Young Qiamaro had joined the men around the fire, but when he saw Mordcai, he left the others. A few moments later he offered Mordcai one of two half-coconut-shells filled with the sava drink. The apprentice master accepted it politely. He had seen how the drink was prepared—by groups of ahkwila males chewing the roots, then spitting them into a communal bowl. He had no intention of consuming the resulting liquid unless it had been boiled to eliminate particles of disease. It had not. Boiling apparently also eliminated the drink’s potency.
“It’s good you came,” Qiamaro said in the true language. He spoke as if his lips were numb, and laughed lightly when he failed to make the proper click. “I have something to ask you.”
“Of course.”
“I would like a set of wayfinder’s tools.” Qiamaro swayed on his feet, obviously relaxed, though his eyes remained sharp and clear in the firelight. “A horizon board . . . a set of knotted ropes . . .”
“You want to change your apprenticeship?” It was likely Qiamaro was too old to ever study long enough to be a star path master. Still, becoming a pilot or a local wayfinder was a possibility for him.
The young ahkwila surprised him.
“Not for me.
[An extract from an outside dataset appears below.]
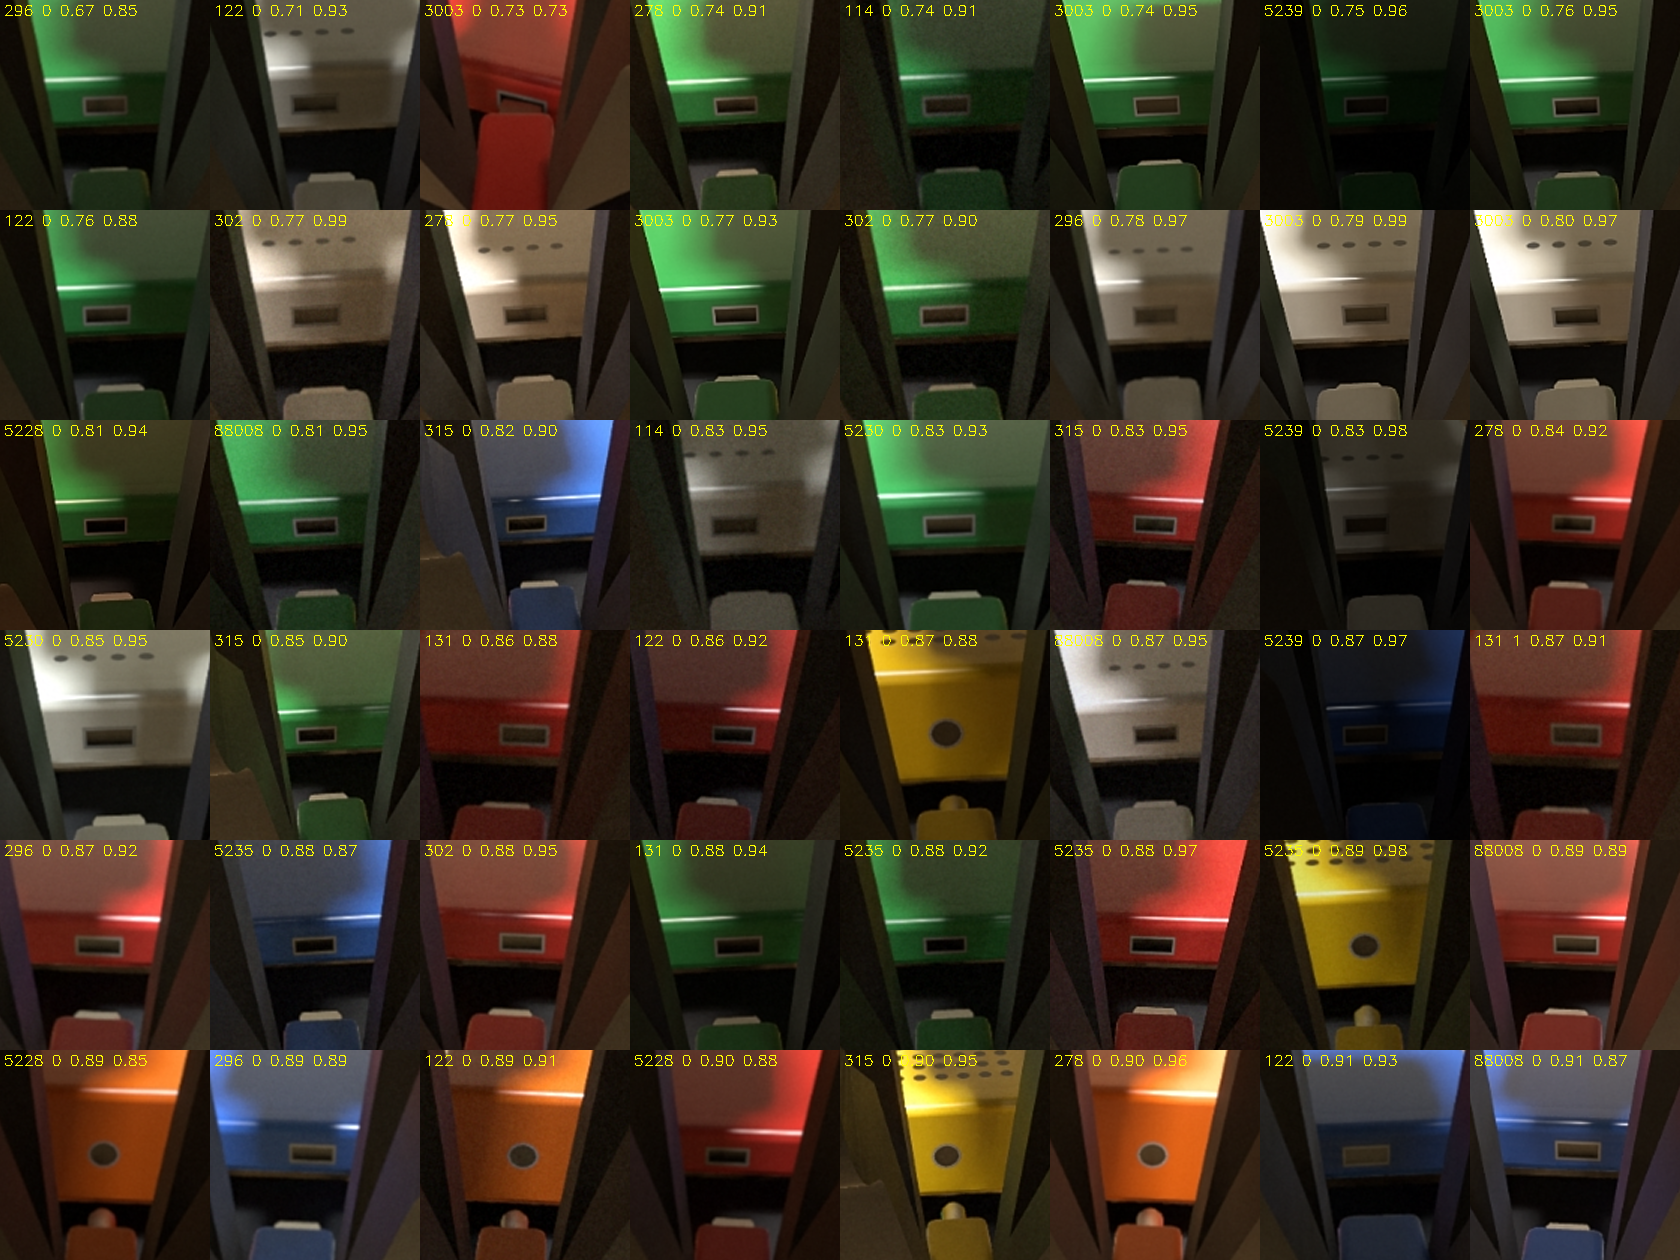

For Natano.”
“Lisafina’s father. One of the dead.”
Qiamaro nodded and took a gulp from his coconut shell.
“Why?”
“To guide him.”
“The dead man.”
Another nod. “In the next life.”
Mordcai moved to correct the youth. “That’s not a known fact.”
The youth rolled his head from side to side, as if his muscles had lost the necessary tension to hold his head erect. “Not for your kind, maybe. But for us, no doubt.”
Mordcai regarded Qiamaro, curious. “Can you prove it?”